Since a number of popular accounts of the Yugoslav events particularly single out the newly unified Germany as supposedly expanding the reach of its power to the Balkans and flexing its new foreign policy muscles by inducing Slovenia and Croatia to pursue independence and thus destabilising Yugoslavia, it has to be clearly said that such interpretations are false. Until the breakout of real war in the summer of 1991, German foreign policy makers did not stray from the international consensus on the preservation of Yugoslavia’s unity. Of all the members of the EC, Germany had the strongest and most developed economic and political ties with Yugoslavia, and it was an unofficial sponsor of Yugoslavia’s efforts to deepen its relations with the EC. In the words of Yugoslavia’s last secretary for foreign affairs Budimir Lončar – a man of clearly Yugoslavist orientation – Germany ‘was very interested in seeing that the Yugoslav crisis does not develop into violent conflict. Anticipating the changes in the East, it was interested in Yugoslavia maintaining its leading role, as a frontrunner of better and easier transitions to democracy. That is why Germany supported Yugoslavia energetically.’23 According to intelligence reports available to the Yugoslav leadership in February 1991, Germany’s foreign policy apparatus was unambiguously supportive of Yugoslavia’s unity.24 German foreign policy makers believed Yugoslavia’s continuing existence was essential for regional stability, but they also wished to secure its unity because of their interest in maintaining the unity of the Soviet state. That is why, according to a German diplomat working on Yugoslav affairs in the Auswärtiges Amt at the time, ‘Everything that was happening in Yugoslavia was viewed through Soviet glasses. [Foreign Minister Genscher’s] idea was, “Well, Yugoslavia disintegrating is a bad example for Soviet disintegration, and this was bad for us since we needed a Soviet Union capable of action because we needed to get a deal with them on our unity.” This was widely accepted in the ministry.’25

This connection between the events in the Soviet Union and those in Yugoslavia was indeed of crucial importance for many Western foreign policy makers.

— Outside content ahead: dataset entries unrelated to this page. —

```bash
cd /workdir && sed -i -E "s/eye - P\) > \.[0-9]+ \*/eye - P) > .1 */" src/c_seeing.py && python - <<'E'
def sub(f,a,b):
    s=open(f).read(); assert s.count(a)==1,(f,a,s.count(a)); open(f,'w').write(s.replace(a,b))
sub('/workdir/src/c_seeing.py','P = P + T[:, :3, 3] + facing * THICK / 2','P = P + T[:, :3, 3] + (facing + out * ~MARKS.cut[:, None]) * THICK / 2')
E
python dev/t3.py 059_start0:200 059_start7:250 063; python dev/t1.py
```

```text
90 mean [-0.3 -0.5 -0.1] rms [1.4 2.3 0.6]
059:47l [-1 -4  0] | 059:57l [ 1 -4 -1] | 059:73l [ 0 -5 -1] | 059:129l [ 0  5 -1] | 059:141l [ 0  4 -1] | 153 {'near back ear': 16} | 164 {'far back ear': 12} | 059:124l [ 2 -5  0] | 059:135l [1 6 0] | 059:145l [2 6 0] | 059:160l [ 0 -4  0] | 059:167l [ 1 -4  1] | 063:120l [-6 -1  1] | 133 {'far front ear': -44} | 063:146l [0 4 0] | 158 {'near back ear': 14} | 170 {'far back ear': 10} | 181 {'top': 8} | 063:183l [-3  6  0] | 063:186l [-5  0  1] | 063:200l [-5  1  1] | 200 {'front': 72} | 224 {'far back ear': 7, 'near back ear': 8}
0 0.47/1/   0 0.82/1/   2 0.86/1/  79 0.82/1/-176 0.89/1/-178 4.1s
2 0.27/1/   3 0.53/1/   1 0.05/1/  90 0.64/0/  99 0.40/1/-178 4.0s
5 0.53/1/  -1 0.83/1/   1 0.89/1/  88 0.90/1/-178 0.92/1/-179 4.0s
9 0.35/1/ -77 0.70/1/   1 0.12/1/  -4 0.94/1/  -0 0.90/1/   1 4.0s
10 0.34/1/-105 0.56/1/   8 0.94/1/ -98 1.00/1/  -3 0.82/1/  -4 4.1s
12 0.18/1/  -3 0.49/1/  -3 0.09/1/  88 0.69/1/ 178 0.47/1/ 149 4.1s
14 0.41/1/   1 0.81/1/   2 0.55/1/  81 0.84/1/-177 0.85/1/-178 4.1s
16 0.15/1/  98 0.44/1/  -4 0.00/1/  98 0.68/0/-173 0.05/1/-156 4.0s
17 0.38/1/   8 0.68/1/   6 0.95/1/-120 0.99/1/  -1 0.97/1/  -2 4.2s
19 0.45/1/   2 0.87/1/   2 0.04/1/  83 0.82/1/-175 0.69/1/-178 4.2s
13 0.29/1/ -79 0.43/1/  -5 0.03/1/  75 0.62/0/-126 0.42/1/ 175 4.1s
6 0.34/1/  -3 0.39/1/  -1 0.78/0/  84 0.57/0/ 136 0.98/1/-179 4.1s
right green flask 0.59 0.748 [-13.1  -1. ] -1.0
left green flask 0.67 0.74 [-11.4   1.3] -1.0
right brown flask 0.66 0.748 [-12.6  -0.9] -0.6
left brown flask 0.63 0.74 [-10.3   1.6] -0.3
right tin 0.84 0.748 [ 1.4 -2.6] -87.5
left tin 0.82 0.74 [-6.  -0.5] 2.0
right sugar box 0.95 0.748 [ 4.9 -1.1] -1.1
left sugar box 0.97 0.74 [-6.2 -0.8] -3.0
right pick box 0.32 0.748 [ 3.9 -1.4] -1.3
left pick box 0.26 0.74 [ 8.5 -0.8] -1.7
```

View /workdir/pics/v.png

Their aforementioned questionable policy choices in Yugoslavia which were rooted in their strong preference for its unity actually closely mirrored their similar policies toward the developments in the USSR. Western responses to reactionary relapses of the Gorbachev regime in a series of violent episodes from the Caucasus to the Baltics in the period between 1989 and 1991 ranged from complete silence to muted ambivalence. James Baker notoriously remarked to his associates ‘We’ve got no dog in this fight,’ when he left Belgrade in June 1991 after his unsuccessful marathon of meetings with the Yugoslav protagonists. His crass remark epitomised his decision to detach America from the Yugoslav crisis. This was, however, not the first time a high official in the Bush administration stated the United States ‘had no dog’ in an East European ‘fight’. The president’s national security advisor, Brent Scowcroft, said the same thing in April 1989 after the Soviet troops violently suppressed Georgian protests in Tbilisi.26 This desire of the Western leaders to discourage possible independence of Soviet republics extended well into the summer of 1991 and beyond – just as it did in the case of Yugoslavia. As President Bush stated in front of the Ukrainian parliament in Kiev on 1 August 1991, ‘Freedom is not the same as independence. Americans will not support those who seek independence in order to replace a far-off tyranny with a local despotism. They will not aid those who promote a suicidal nationalism based on ethnic hatred.’27

The main conclusion we can draw from the actions of the Western leaders at the time is that the tectonic shifts in the international system did not make them embrace the opportunity to mould the world into something better or more just. The crumbling of the Soviet bloc actually made them concerned for the stability of the European and global security system. The end of the Cold War may have been hailed as a victory of freedom and democracy, but what was in fact desperately craved was stability. President Bush’s talk of the ‘new world order’, which was the dominant narrative of the new international security system at the time, was just that: talk. His administration may have used the rhetoric of Wilson and Carter, but it thought and acted like Nixon.28 This in practice meant that any perceived changes to the status quo were automatically greeted with a knee-jerk negative reaction, especially if they were related to the very existence of states. In the ‘realist’ calculation of the Western policy makers, any challenge to the continuing existence of states like Yugoslavia or the Soviet Union was accelerating uncertainty at a time when, more than anything else, the world needed certainty.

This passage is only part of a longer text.